Posted by danbolser on 20 Apr 2009 at 17:17 GMT

Well, we can't really send someone to prison for a crime that they
didn't consciously commit... And if it was a crime born of their
genetic predetermination, how can we say that they consciously chose
to commit the crime?

So should we screen people who are applying for jobs where their risk
taking behaviour may put them in a position of legal responsibility?
Or should we screen the general population and send that fraction of
them to the state funded 'school for the financially challenged'? Or
do we send them to prison without trial based on their genetic guilt?
Or do we unerringly rely on our sanctified concept of the Individual
in society, and ignore such behavioural genetic risk factors?

Or perhaps such determinants will always be so marginal that they will
never require us to rethink our notion of the Individual.

What do you think?


More generally, how do we even begin to reconcile a legal system based
on the notion of culpability with such findings from behavioural
genetics? Should we bury our heads in the sand and say that some
things were never meant to be known ... or do we increasingly look for
genetic determinants of socially significant behaviours and leave the
discussion of the ramifications to 'somebody else'?

In other words, do we insist on the sanctity of the Individual in
society, a free agent, able to choose right from wrong in the context
of socially acceptable behaviour, or do we try to overhaul some of our
social systems (legal, medical and educational) in order to account
for genetic determinants of behaviour?

In the medical context (in the UK at least), people are not penalised
for their genetic diseases. Everybody pays into the system, and the
system looks after everybody.
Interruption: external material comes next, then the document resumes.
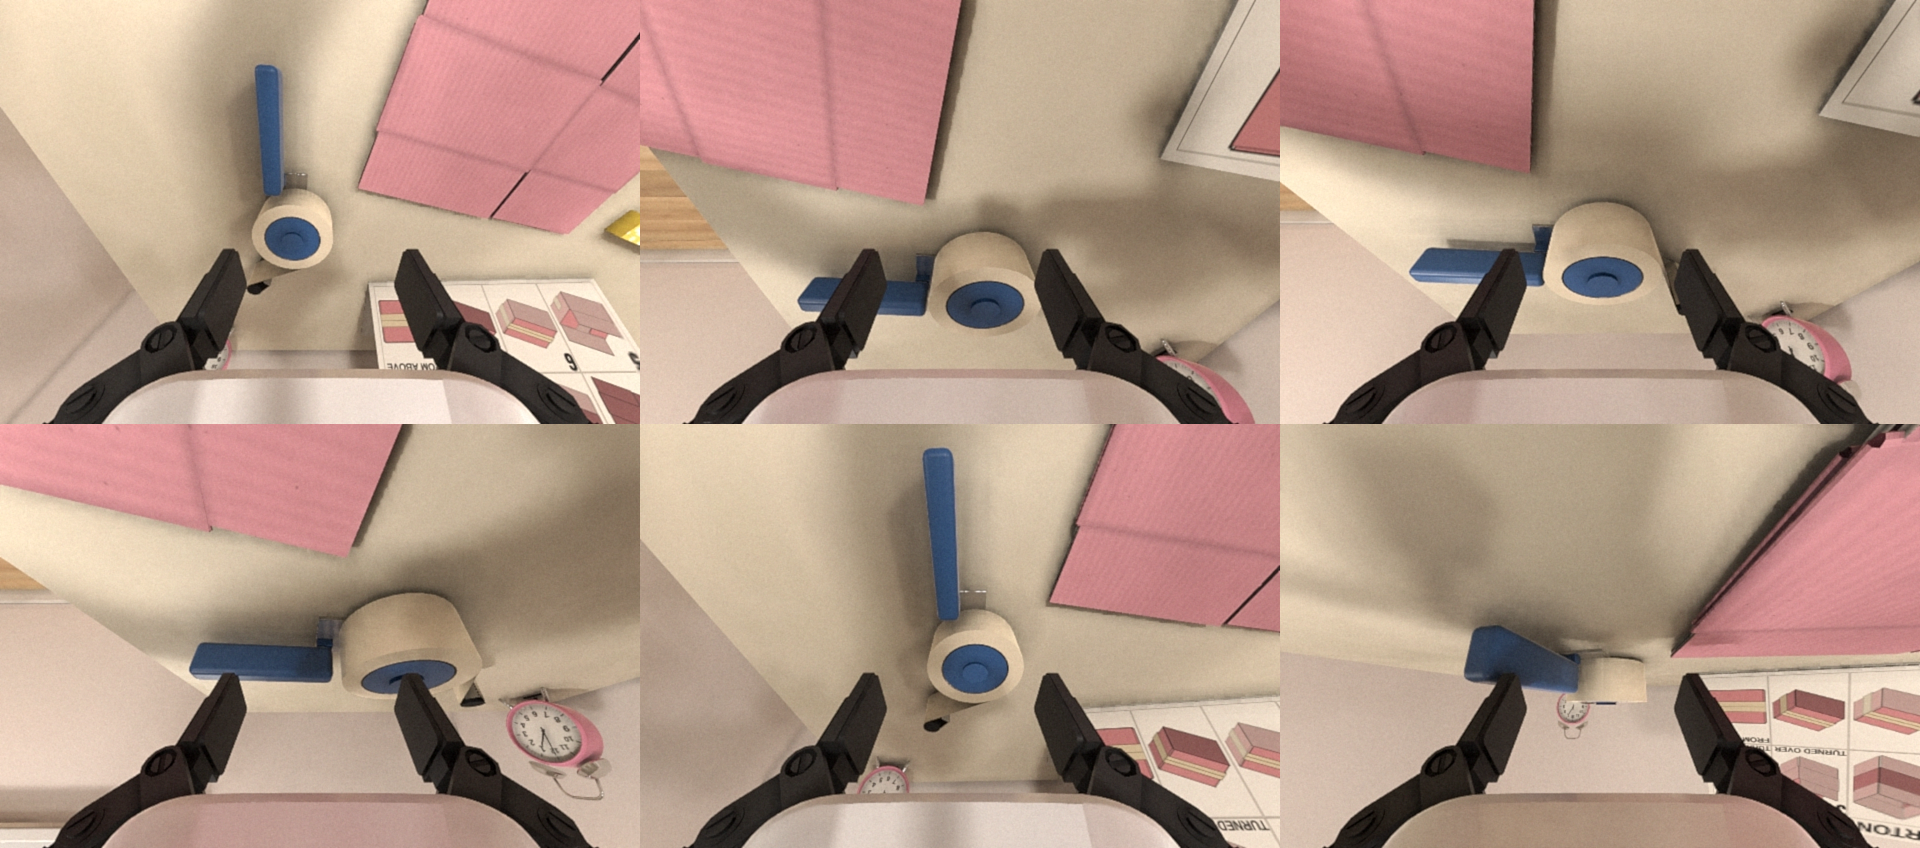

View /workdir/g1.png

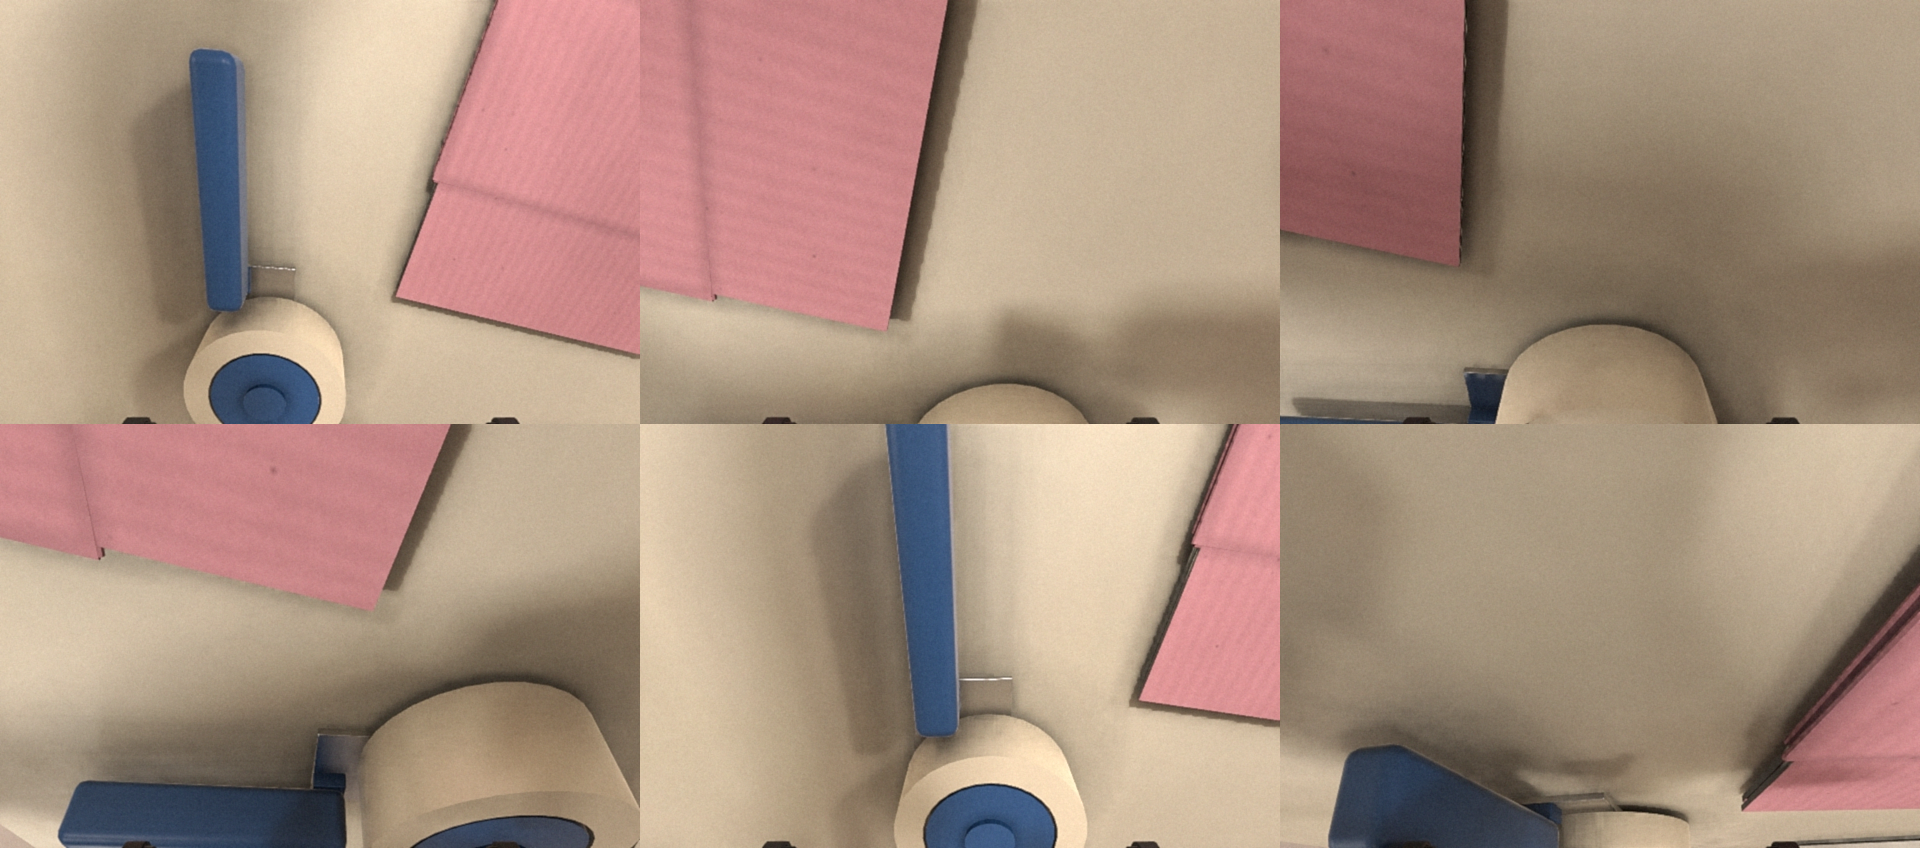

My question is, can we apply such an
egalitarian system to issues of behavioural genetics and the law? In a
hypothetically extreme case, if I carry the gene for murder, what can,
should or could 'society' do about that? And is this really such a big
'what if'?

No competing interests declared.

RE: Ethics... (response to 'Wow')

danbolser replied to danbolser on 07 Jun 2011 at 20:21 GMT

Test response.

I want to see if I get a 'ping' when someone replies to my comment.

No competing interests declared.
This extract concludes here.